As can be seen from tables 1 and 2:

(1) comparative examples 1-2 the samples were not evacuated and sprayed with a 1.5mol/L mass ratio of 9: 1 of Na₂CO₃-NaHCO₃In the case of a buffer (pH 9.296) and 0.1g/L trehalate solution, the total TSNAs content at 25 ℃ storage temperature was much less than 45 ℃, i.e. the total TSNAs content increased gradually with increasing storage temperature.

(2) As can be seen from tables 1 and 2, in comparative examples 3 to 5, samples were evacuated or sprayed with a 1.5mol/L mass ratio of 9: 1 of Na₂CO₃-NaHCO₃The total TSNAs content was reduced by either a buffer (pH 9.296) or by spraying with 0.1g/L of a solution of alginic acid, but was significantly lower than that of comparative example 1.

(3) Comparative example 1 compared to example 1, the total TSNAs content of the process disclosed herein at a storage temperature of 45 ℃ is significantly lower than the total TSNAs content before storage as well as at 25 ℃.

In conclusion, compared with the method before storage or during storage at normal temperature, the method disclosed by the invention can effectively inhibit the generation of nitrosamine, reduce the content of nitrosamine in the storage process of tobacco stems and leaves and reduce smoking harm.

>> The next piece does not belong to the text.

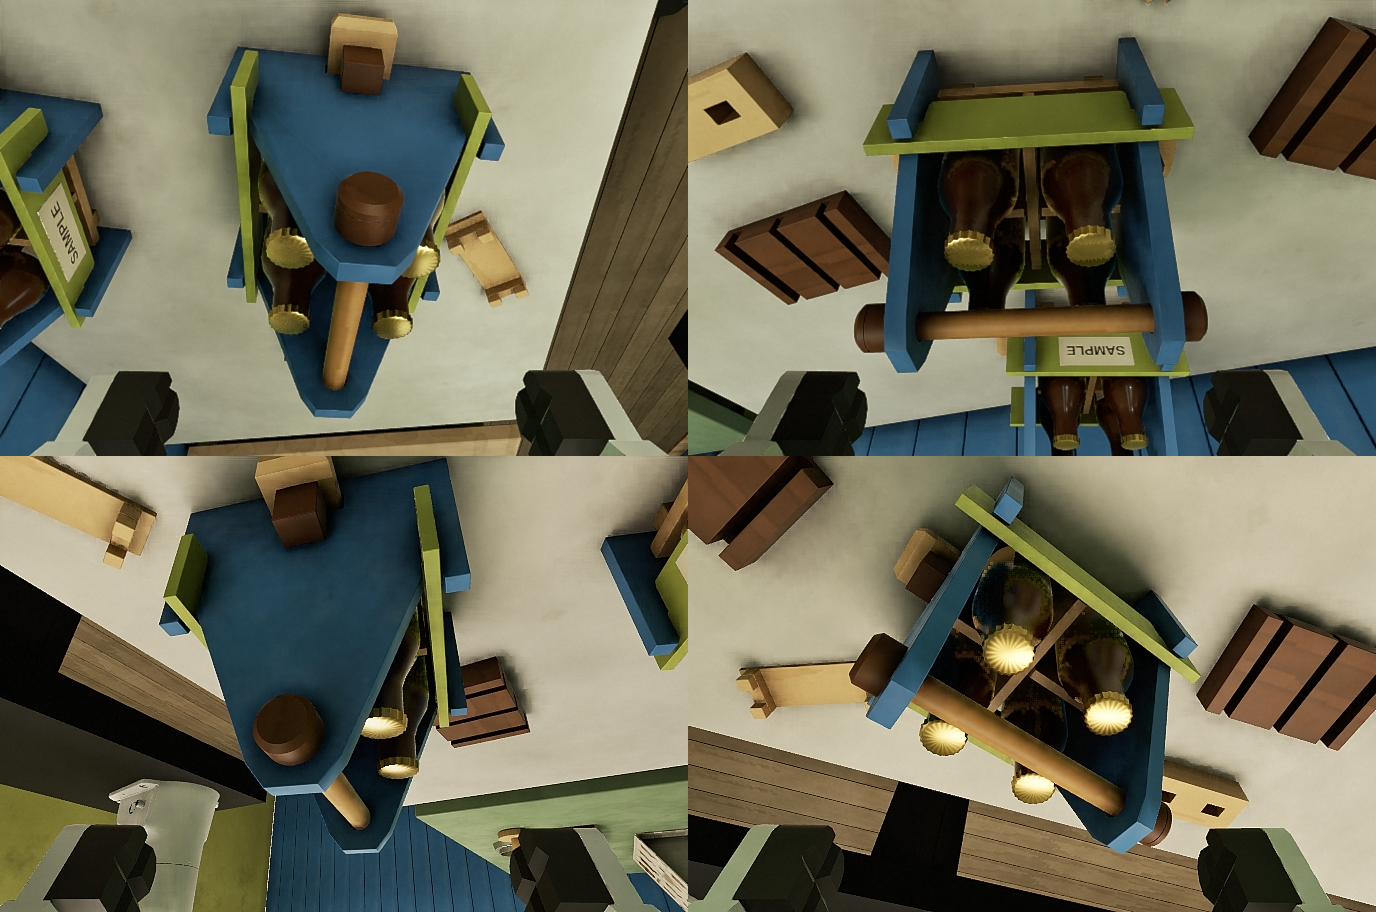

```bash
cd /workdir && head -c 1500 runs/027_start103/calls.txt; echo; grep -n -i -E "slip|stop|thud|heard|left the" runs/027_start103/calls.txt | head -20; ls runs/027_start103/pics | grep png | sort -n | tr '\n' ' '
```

The above-described embodiments are merely illustrative of the preferred embodiments of the present invention, and do not limit the scope of the present invention, and various modifications and improvements of the technical solutions of the present invention can be made by those skilled in the art without departing from the spirit of the present invention, and the technical solutions of the present invention are within the scope of the present invention defined by the claims.

Claims

1. A method for reducing nitrosamine in a tobacco storage process is characterized in that tobacco stems and tobacco leaves are placed in an alkaline storage environment, and then vacuum treatment is carried out after an alginic acid solution is sprayed to inhibit the generation of nitrosamine.

2. The method of claim 1, wherein the concentration of the alginic acid solution is 0.1 g/L.